🤝 Schemes & WelfareMAINS · GS2.13

JANANI launched for maternal-child health records

A national digital platform tracking women across antenatal, natal and neonatal care, built on top of the existing RCH portal.

What happened

Background & context

India's maternal and child health architecture has long run on the Reproductive and Child Health (RCH) programme, which sits within the broader National Health Mission (NHM) umbrella of the Ministry of Health and Family Welfare. The RCH portal was the digital register through which Auxiliary Nurse Midwives (ANMs) and frontline workers recorded antenatal check-ups, deliveries and immunisation due-lists. The structural weakness of that older system was fragmentation: a record created in one district did not travel with a mother who migrated to another, names were re-entered, and a high-risk case could slip between the cracks of paper registers and siloed databases.

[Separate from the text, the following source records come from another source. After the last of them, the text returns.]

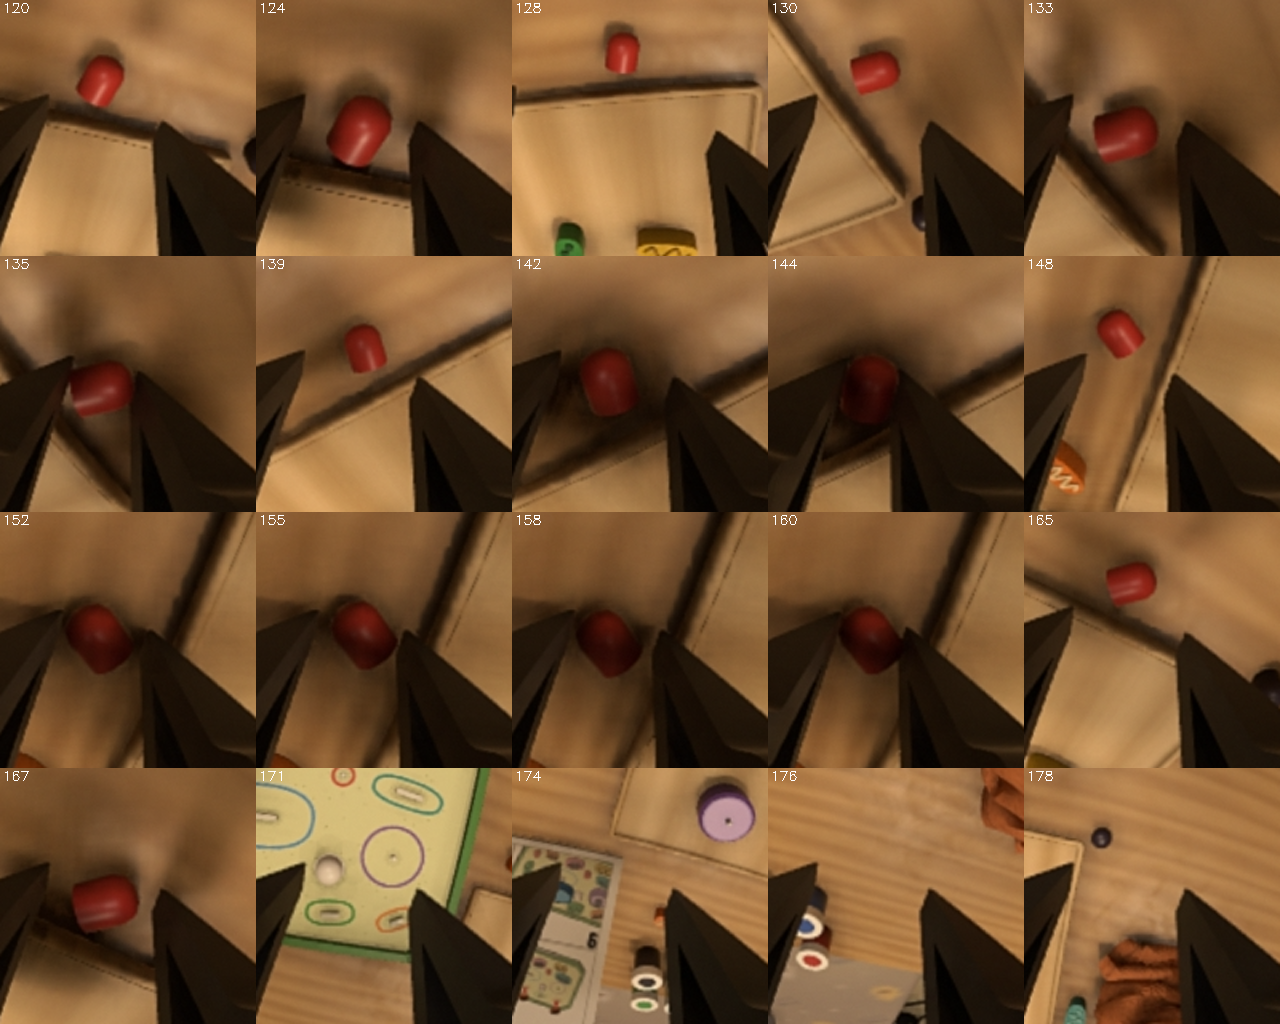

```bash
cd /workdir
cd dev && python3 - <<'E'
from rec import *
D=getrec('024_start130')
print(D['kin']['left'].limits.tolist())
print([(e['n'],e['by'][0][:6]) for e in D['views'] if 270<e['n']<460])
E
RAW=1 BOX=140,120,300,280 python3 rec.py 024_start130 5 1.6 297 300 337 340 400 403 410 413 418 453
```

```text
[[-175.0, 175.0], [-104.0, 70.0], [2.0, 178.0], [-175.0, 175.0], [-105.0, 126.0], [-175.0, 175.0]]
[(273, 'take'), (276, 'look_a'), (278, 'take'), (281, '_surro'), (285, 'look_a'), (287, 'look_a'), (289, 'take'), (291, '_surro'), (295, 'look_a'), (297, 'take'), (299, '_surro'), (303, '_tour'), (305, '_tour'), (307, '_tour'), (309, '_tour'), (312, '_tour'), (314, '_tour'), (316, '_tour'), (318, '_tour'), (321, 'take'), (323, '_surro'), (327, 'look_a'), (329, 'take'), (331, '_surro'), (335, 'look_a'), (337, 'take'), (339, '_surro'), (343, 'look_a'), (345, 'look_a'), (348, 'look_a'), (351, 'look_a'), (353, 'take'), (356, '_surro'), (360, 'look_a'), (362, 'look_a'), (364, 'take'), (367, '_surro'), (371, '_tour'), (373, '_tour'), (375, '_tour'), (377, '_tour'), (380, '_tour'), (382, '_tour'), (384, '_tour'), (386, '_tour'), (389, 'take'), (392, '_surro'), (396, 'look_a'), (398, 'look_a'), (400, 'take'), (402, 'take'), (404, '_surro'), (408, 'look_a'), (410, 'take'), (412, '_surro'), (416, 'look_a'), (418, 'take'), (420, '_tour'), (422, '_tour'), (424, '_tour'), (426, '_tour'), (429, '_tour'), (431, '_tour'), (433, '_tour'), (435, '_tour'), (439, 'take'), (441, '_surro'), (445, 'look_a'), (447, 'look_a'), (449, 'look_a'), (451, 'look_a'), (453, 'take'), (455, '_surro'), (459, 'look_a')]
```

JANANI is the answer to that fragmentation. It keeps the RCH function — antenatal care, delivery, postnatal and newborn care, family planning — but rebuilds it as a single longitudinal record keyed to verifiable digital identity, so the record follows the woman rather than the facility. This places JANANI inside the larger national push for a connected digital-health backbone under the Ayushman Bharat Digital Mission (ABDM), the programme that issues the ABHA (Ayushman Bharat Health Account) health ID that JANANI uses for registration. In that sense the platform belongs to a family of MoHFW digital platforms — RCH, U-WIN (the digital immunisation registry), and the ABDM stack — being woven into one interoperable ecosystem.

The launch also fits a wider pattern in the Ministry's recent work of converting service programmes into authenticated, real-time digital platforms — the same week's releases included a nationwide annual health check-up initiative for workers under the Labour Codes and an IndiaAI–ICMR collaboration on responsible AI in healthcare, signalling a governance shift toward data-driven, convergence-led health administration rather than standalone schemes.

Understanding why a record-keeping upgrade matters needs the administering chain. Maternal and child health is delivered through a tiered public-health system: the ASHA (Accredited Social Health Activist) mobilises the community and accompanies women, the Anganwadi worker under the Integrated Child Development Services handles supplementary nutrition and growth monitoring, and the ANM at the sub-centre and the medical officer at the Primary Health Centre provide the clinical care. Each of these workers previously recorded into different registers or portals. JANANI's value is that it gives this same chain one shared, authenticated view of each mother and child — the ANM's antenatal entry, the immunisation status flowing in from U-WIN, and the nutrition data from POSHAN visible together rather than in three disconnected systems. The platform also supports expected-place-of-delivery tracking, information on nearby healthcare facilities, and health-education and nutritional guidance to support informed decisions by the woman herself.

For Prelims

For UPSC: JANANI = upgraded RCH portal for maternal-child care; builds a longitudinal record, issues QR-MCH cards, registers via ABHA / Aadhaar / mobile, and is interoperable with U-WIN (immunisation) and POSHAN (nutrition).
What JANANI is NOT: it is not a cash-transfer or conditional-benefit scheme — do not confuse it with Janani Suraksha Yojana (JSY), the institutional-delivery cash-incentive scheme, or with Janani Shishu Suraksha Karyakram (JSSK), the free-delivery-and-treatment entitlement. JANANI is a digital health-record platform. It is also not the immunisation registry itself (that is U-WIN) nor the nutrition platform (that is POSHAN); JANANI integrates with them. It carries no separate budgetary outlay announced — it is an IT upgrade of an existing programme, not a new mission.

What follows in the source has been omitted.